Les requérants n’établissent donc pas que l'homme du métier pouvait, à la lecture du brevet et grâce à ses connaissances générales, obtenir, par une opération de routine, tous les anticorps remplissant la fonction visée par le brevet, y compris le nivolumab.
Par conséquent, le nivolumab ne peut être regardé comme un « produit protégé par un brevet de base en vigueur » et les requérants ne peuvent dès lors prétendre à l’octroi d’un CCP pour ce produit sur la base du brevet de base invoqué dans leur demande.
Le recours formé à l’encontre de la décision de l’INPI qui a rejeté la demande de CCP portant sur le nivolumab est en conséquence rejeté. En l’absence de doute raisonnable quant à l’interprétation du droit de l’Union européenne sur les questions soulevées, il n’y a pas lieu de saisir la CJUE de questions préjudicielles.

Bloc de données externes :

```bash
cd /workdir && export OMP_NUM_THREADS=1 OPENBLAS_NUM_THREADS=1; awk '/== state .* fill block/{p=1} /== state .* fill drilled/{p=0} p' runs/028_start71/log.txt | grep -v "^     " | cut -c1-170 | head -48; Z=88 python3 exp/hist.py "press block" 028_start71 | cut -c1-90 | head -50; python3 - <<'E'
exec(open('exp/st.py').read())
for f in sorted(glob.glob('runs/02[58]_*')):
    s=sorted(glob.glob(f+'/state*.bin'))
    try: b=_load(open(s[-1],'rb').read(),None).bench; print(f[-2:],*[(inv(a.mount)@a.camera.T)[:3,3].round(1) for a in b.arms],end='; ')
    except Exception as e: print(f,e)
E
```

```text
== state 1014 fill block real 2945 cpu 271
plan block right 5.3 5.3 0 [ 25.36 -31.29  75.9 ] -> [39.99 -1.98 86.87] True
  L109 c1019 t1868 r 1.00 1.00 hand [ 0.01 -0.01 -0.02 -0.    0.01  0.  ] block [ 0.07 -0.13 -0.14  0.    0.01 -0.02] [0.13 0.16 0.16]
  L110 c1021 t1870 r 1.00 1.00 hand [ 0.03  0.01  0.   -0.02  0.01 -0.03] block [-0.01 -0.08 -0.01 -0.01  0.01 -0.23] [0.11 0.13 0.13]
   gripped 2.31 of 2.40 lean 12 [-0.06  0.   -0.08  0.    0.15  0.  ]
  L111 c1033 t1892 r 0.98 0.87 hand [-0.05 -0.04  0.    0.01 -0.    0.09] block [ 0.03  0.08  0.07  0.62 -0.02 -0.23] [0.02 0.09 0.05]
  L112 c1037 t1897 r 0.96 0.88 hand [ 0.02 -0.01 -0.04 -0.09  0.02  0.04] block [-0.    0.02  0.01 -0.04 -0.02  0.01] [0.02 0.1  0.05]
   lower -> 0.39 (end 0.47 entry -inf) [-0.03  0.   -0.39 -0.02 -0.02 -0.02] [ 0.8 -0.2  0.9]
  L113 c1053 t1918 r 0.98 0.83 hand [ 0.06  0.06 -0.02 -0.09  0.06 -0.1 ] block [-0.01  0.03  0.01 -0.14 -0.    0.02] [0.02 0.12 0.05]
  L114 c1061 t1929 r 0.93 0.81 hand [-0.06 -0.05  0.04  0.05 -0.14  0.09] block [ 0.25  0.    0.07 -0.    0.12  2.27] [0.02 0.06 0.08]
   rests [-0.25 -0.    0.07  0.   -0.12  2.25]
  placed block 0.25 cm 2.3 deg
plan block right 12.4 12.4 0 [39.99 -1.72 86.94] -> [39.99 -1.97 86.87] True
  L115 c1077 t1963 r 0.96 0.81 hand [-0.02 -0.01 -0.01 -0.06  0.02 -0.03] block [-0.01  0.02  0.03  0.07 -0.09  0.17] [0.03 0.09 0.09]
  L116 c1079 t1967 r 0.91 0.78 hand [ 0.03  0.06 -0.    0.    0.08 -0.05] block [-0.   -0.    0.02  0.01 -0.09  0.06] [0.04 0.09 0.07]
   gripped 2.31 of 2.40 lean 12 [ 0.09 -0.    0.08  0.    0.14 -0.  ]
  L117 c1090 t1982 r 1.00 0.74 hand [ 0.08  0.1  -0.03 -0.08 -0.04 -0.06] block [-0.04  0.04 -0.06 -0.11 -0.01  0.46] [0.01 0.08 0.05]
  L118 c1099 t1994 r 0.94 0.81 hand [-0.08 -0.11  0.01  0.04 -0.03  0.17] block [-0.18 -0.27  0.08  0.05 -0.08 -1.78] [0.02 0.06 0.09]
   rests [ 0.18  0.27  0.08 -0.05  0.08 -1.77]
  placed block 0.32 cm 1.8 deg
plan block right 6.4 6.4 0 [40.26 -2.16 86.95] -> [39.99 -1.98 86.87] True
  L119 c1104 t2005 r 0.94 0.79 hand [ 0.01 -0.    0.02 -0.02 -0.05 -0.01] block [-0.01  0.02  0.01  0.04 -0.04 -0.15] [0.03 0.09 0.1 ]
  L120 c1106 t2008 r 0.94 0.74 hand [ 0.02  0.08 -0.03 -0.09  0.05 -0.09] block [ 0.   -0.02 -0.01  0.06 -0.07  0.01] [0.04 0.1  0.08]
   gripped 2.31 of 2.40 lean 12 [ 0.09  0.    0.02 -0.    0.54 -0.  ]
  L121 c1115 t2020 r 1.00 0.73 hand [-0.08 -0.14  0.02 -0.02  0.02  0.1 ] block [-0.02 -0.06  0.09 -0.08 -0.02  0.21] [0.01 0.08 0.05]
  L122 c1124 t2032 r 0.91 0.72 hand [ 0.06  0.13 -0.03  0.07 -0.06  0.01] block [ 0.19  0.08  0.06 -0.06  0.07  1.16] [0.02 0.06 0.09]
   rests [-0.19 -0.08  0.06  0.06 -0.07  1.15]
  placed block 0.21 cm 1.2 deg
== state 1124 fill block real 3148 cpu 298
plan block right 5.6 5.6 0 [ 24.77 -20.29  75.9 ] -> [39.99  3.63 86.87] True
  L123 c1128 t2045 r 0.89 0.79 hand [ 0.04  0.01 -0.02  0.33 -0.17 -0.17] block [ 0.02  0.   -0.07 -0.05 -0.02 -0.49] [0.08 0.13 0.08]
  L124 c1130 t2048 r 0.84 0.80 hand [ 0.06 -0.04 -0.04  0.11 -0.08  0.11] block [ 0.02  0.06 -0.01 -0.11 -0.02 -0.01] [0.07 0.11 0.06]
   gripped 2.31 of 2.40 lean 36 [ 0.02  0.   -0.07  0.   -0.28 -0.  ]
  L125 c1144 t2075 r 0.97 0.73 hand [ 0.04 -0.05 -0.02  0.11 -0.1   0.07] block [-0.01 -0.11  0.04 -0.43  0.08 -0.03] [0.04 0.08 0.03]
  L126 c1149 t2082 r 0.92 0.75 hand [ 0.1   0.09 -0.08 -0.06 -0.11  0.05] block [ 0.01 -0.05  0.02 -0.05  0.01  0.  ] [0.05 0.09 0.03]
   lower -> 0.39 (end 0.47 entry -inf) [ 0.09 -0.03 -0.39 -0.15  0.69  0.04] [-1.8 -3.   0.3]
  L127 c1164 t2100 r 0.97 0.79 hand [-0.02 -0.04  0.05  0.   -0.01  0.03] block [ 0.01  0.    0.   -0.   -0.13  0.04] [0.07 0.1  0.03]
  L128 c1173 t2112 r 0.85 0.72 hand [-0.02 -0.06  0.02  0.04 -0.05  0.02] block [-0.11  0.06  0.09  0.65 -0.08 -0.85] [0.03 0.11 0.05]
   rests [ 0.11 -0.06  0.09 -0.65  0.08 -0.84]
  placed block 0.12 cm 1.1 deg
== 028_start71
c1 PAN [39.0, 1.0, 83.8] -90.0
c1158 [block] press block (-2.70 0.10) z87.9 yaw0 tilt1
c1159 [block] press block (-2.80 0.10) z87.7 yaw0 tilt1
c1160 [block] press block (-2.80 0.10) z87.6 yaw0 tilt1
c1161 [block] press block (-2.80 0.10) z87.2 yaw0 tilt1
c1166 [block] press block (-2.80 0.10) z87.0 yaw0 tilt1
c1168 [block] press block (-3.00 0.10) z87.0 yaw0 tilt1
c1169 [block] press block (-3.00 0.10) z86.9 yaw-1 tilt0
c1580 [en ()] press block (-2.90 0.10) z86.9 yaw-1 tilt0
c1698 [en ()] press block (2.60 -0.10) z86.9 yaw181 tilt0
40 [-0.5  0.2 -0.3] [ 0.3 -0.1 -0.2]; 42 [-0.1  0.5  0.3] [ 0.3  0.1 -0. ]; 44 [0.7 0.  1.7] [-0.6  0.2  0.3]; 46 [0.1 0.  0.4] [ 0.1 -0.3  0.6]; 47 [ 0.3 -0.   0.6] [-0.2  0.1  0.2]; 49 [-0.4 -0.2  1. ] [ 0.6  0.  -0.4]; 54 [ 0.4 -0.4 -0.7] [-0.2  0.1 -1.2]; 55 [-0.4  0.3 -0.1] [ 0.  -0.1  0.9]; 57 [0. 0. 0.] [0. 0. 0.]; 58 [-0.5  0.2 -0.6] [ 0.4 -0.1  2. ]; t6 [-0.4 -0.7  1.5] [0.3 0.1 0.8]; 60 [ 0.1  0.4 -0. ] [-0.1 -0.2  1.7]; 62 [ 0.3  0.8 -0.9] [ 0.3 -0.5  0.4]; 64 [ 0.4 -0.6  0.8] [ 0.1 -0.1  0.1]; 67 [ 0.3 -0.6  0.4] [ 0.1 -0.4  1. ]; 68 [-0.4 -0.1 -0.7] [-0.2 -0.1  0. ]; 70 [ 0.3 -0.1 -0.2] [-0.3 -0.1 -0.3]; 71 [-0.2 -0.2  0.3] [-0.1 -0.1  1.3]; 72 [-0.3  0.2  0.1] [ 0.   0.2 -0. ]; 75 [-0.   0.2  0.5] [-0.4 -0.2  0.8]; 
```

Cour d’appel de Paris, pôle 5, 2e ch., 27 septembre 2024, 23/08707 (B20240047)[5]
Ono Pharmaceutical Co. Ltd et M. H c. INPI
(Rejet recours c. décision INPI, 2 mars 2018 ; sur renvoi après cassation CA Paris, pôle 5, 1re ch., 19 janv. 2021, 18/10540, B20210003, PIBD 2021, 1154, III-1 avec une note de V. Landais ; Cass. com., 1er févr. 2023, 21-13.664, B20230010, PIBD 2023, 1201, III-1)
[1] CJCE, 3e ch., 3 sept. 2009, AHP Manufacturing, C-482/07 (B20090169 ; PIBD 2009, 907, III-1497).
[2] CJUE, 3e ch., 12 déc. 2013, Eli Lilly and Co., C-493/12 (B20130284 ; Propr. industr., mars 2019, p. 53, M. Gabriel).
[3] CJUE, gr. ch. 25 juill. 2018, Teva, C-121/17 (B20180064 ; PIBD 2018, 1100, III-528 ; LEPI, 9, oct. 2018, p. 5, P. Langlais ; Europe, oct. 2018, p. 54, L. Idot ; Propr. industr., nov. 2018, p. 23, F. Macrez et E. Py ; D. IP/IT, janv. 2019, p. 47, É. Enderlin ; Propr. industr., mars 2019, p. 55, M. Gabriel ; Propr. industr., juill.-août 2019, p. 22, H. Gaumont).
[4] CJUE, 4e ch., 30 avr. 2020, Royalty Pharma Collection Trust, C-650/17 (B20200016 ; PIBD 2020, 1140, III-1 ; Europe, juin 2020, comm. 211, L. Idot).
[5] La cour d’appel de Paris a rendu, le même jour, un arrêt similaire à propos du rejet d’une demande de CCP portant sur un autre produit, le pembrolizumab, présentée par la société Ono Pharmaceutical Co. et M. H sur la base du même brevet que celui objet du présent litige (CA Paris, pôle 5, 2e ch., 27 sept. 2024, Ono Pharmaceutical Co. Ltd et M. H c. INPI, 23/08706 ; B20240048 ; arrêt rendu sur renvoi après cassation CA Paris, pôle 5, 1re ch., 19 janv. 2021, 18/10522, B20210007 ; Cass. com., 1er févr. 2023, 21-13.663, B20230009). Dans cette affaire cependant, la question relative à l’application de l'article 3, c), du règlement (CE) n° 469/2009 ne se posait pas, le brevet ultérieur invoqué, qui portait expressément sur le pembrolizumab, ayant pour seule titulaire la société Merck Sharp & Dohme.